There is also evidence to support that a bleed and feed with a GI turbine into a GII turbine oil with failing demulsibility may also restore demulsibility characteristics. Table 2 below shows the impact of a 30% bleed and feed of a GI turbine oil into a GII turbine oil. The demulsibility characteristics were improved and recent testing indicates that demulsibility has been maintained at 40/40/0 suggesting that this could provide more than a short-term fix. This may be another example of a solubility enhancement of the fluid by a large addition of a weaker solubility enhancer.
Table 2: Impact on demulsibility after a 30% bleed in feed with a GI turbine oil in a steam turbine
New Oil
February 2013
10 year old GII turbine oil
July 2013
After 30% bleed & feed with GI turbine oil
Demulsibility (D1401)
40/40/0 (15)
10/35/35 (30)
40/40/0
Polar contaminants may also be removed, which in some cases can restore water separability characteristics. Varnish mitigation systems like Fluitec’s ESP technology typically have a positive impact on water separability, however the results are not consistent enough to claim that this technology is a solution to all demulsibility problems.

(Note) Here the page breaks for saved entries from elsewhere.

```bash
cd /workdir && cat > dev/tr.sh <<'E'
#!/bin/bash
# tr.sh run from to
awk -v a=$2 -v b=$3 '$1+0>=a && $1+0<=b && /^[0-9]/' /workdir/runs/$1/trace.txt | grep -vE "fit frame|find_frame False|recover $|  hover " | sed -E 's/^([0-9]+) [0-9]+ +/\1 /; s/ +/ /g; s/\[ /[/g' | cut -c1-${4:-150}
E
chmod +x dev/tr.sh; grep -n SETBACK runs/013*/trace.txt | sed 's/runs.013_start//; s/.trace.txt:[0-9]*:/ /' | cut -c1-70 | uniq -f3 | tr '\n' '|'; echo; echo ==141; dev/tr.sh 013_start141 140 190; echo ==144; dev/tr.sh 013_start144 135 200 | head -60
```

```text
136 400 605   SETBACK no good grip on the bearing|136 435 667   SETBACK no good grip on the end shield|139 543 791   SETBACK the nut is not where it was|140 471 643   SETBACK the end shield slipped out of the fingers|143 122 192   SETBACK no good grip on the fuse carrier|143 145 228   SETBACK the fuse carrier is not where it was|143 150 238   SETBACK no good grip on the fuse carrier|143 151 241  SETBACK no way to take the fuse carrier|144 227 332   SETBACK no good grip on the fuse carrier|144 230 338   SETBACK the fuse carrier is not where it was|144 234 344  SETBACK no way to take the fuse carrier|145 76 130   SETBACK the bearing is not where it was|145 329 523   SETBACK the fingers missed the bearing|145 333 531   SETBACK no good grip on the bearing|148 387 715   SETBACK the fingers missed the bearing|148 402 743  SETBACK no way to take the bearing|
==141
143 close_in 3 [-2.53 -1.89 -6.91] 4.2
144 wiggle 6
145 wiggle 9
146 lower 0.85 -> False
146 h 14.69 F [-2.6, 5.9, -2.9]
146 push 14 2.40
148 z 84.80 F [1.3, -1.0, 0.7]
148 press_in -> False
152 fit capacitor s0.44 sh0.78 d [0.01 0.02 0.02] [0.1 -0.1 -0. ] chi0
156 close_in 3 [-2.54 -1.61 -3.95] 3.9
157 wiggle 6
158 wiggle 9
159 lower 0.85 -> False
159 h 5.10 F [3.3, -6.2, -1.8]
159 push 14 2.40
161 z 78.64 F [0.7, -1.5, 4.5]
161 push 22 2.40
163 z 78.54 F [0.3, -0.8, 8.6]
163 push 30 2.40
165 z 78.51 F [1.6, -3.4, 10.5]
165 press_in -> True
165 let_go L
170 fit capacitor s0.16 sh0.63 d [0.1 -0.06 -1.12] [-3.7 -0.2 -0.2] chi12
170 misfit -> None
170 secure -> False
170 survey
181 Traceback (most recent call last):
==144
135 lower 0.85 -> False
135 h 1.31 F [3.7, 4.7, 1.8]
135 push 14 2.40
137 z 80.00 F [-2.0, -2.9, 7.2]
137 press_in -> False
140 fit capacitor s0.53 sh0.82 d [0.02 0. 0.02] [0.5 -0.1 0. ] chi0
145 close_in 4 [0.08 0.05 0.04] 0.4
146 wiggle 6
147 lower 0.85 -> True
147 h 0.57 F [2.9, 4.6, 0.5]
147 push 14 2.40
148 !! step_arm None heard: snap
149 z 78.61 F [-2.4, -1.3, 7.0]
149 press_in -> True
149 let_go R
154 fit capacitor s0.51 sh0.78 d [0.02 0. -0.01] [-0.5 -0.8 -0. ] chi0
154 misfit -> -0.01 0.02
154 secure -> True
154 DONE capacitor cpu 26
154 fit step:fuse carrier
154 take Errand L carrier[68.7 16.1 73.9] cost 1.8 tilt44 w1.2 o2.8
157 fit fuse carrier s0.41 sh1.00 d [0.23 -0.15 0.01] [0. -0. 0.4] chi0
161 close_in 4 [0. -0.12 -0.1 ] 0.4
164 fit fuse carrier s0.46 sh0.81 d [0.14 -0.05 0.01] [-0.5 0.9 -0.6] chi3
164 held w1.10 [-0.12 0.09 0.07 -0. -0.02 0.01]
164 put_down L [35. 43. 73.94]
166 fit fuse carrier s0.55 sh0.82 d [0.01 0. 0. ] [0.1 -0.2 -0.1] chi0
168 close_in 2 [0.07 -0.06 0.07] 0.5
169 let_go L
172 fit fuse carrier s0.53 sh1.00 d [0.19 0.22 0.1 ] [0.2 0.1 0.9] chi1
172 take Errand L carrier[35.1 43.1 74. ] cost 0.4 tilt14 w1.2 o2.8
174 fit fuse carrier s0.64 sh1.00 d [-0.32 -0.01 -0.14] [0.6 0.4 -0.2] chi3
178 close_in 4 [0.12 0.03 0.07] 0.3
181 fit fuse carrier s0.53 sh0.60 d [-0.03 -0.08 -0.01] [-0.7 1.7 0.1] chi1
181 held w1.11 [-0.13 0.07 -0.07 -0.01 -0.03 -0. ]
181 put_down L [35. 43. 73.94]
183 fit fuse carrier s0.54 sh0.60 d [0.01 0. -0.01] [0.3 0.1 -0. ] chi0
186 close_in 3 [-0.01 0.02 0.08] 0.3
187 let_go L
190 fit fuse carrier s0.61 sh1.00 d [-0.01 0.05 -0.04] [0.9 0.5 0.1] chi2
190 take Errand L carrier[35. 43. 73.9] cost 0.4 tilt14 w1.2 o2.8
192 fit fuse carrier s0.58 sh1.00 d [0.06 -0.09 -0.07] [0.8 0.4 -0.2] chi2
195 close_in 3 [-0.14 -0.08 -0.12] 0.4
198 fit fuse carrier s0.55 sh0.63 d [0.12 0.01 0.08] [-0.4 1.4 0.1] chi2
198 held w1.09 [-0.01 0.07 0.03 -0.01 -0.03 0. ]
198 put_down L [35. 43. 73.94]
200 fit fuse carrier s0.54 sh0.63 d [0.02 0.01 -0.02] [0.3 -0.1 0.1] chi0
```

Following is an example of removing polar contaminants to restore water separation characteristics. A steam turbine at an incineration plant in Germany had failing demulsibility on a Siemens steam turbine after a new charge of turbine oil. The results as tested by IP19 were >1200 mins. The corresponding ASTM D1401 results were 5/10/65(60) on the sample. Analysis revealed no clear evidence identifying the cause of the demulsibility failure. All other oil properties were within specification, including the MPC value.
The plant installed an ESP varnish mitigation system to try to correct the problem since the technology does have the potential to remove some types of polar contaminants.
Table 3: The Impact on Demulsibility after installing an ESP varnish mitigation system
Nov 2013
Feb, 2014
Demulsibility (ISO 6614)
>1200
256
MPC (ASTM D7843)
5
3
A turbine oil’s ability to rapidly separate from water is one of its primary performance characteristics. If a fluid fails demulsibility and water contaminates the system, significant equipment damage can occur. A power plant may also have a false sense of security because their water removal technology may be ineffective if their turbine oils demulsibility properties have been destroyed.
The reasons that turbine oils fail demulsibility can be varied, yet finding a definitive root cause can be elusive. Without knowing the root cause of fluid failure, a consistent solution cannot be applied. However, through field testing two possible solutions appear to show promise: Improving a fluid’s solubility and removing polar contaminants.